С Вячеславом Черноволом познакомил Михаил Горынь. Мы с ним ходили по улицам и разговаривали. Дома общаться не могли — нас прослушивали. Но, если всё же надо было, имели специальные блокнотики.
Я искал диссидентов, кого преследовали с помощью психиатрии. Надежда Светличная давала адреса людей, от которых мог получить информацию. Так познакомился с Зиновием Красивским. Его после сфабрикованного дела содержали в спецпсихбольнице. Заставляли пить лекарства, от которых случились два инфаркта. Диссидента Михаила Луцика в 1974-м признали психически больным и направили в днепропетровскую психбольницу. Отсидел в общей сложности 32 года. В моей картотеке были 84 политзаключённых. Советские психиатры придумали диагноз «вялотекущая шизофрения». За это их критиковали на Западе и даже исключили из всемирной психиатрической ассоциации.
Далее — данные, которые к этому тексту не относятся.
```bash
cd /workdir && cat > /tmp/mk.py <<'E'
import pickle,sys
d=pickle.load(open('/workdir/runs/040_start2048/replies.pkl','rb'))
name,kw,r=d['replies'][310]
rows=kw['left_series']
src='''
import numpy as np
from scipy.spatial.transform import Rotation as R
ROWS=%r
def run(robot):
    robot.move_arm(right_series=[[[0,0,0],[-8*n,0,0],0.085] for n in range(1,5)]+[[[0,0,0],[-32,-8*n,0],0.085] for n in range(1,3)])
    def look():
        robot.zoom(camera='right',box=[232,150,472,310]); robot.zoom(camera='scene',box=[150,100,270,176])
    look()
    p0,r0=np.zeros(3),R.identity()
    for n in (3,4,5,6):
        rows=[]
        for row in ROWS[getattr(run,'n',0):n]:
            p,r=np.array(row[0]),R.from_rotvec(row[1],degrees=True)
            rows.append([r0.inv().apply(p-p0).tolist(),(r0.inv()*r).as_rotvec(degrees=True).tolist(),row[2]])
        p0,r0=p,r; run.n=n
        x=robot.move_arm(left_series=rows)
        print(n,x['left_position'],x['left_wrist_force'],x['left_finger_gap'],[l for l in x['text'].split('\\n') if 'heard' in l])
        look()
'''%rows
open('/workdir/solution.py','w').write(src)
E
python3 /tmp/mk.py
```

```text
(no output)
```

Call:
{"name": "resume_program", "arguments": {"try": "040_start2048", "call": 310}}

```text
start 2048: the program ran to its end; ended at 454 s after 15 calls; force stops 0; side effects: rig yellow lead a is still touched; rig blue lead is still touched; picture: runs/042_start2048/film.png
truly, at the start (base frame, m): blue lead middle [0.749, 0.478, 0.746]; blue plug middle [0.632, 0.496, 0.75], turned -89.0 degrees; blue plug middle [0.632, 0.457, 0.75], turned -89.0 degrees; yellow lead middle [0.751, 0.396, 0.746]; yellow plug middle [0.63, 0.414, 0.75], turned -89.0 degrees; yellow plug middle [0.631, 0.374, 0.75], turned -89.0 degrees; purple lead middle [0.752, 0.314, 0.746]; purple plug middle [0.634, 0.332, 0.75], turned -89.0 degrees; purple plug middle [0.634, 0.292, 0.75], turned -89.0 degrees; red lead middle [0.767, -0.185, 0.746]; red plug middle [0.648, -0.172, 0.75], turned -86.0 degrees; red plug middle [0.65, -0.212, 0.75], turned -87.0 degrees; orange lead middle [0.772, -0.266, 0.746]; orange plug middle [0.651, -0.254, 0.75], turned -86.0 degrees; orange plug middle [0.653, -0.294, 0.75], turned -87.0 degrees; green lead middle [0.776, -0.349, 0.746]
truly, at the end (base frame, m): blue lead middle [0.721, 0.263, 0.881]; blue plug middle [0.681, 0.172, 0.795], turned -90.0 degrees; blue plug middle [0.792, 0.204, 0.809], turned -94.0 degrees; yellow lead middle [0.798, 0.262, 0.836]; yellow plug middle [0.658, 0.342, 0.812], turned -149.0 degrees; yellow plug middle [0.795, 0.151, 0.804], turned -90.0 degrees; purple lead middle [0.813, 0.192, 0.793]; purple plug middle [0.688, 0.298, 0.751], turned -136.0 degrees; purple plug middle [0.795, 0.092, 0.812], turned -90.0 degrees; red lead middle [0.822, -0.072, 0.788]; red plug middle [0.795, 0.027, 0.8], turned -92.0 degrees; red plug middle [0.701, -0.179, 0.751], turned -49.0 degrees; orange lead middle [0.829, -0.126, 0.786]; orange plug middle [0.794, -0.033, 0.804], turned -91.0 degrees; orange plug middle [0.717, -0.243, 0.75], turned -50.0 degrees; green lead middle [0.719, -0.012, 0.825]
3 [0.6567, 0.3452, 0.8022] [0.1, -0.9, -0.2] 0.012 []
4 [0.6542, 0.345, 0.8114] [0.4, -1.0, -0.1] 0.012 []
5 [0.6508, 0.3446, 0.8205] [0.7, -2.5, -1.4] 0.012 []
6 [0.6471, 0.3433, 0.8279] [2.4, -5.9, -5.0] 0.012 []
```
Черновицкие кагэбэшники, которые меня задерживали, сделали на этом карьеру – стали генералами. Работали и в независимой Украине. Один из них, Николай Кушнир, реабилитировал меня в 1991 году. Извинялся: «Мы же солдаты, нам приказывали». Я ответил: «Лучше отдайте мое оперативное дело». Он сказал, что уничтожили. Только в 2008 году я получил от СБУ часть архива.
Никогда не занимался политикой. Из «Народного Руха» вышел, как только он начал превращаться в партию. Не представляю, чтобы я мог подчиняться корпоративной морали: надо голосовать так, потому что фракция решила. Меня звали в парламент в 1990 году. Я отказался, потому что туда шли бывшие прокуроры и кагэбэшники.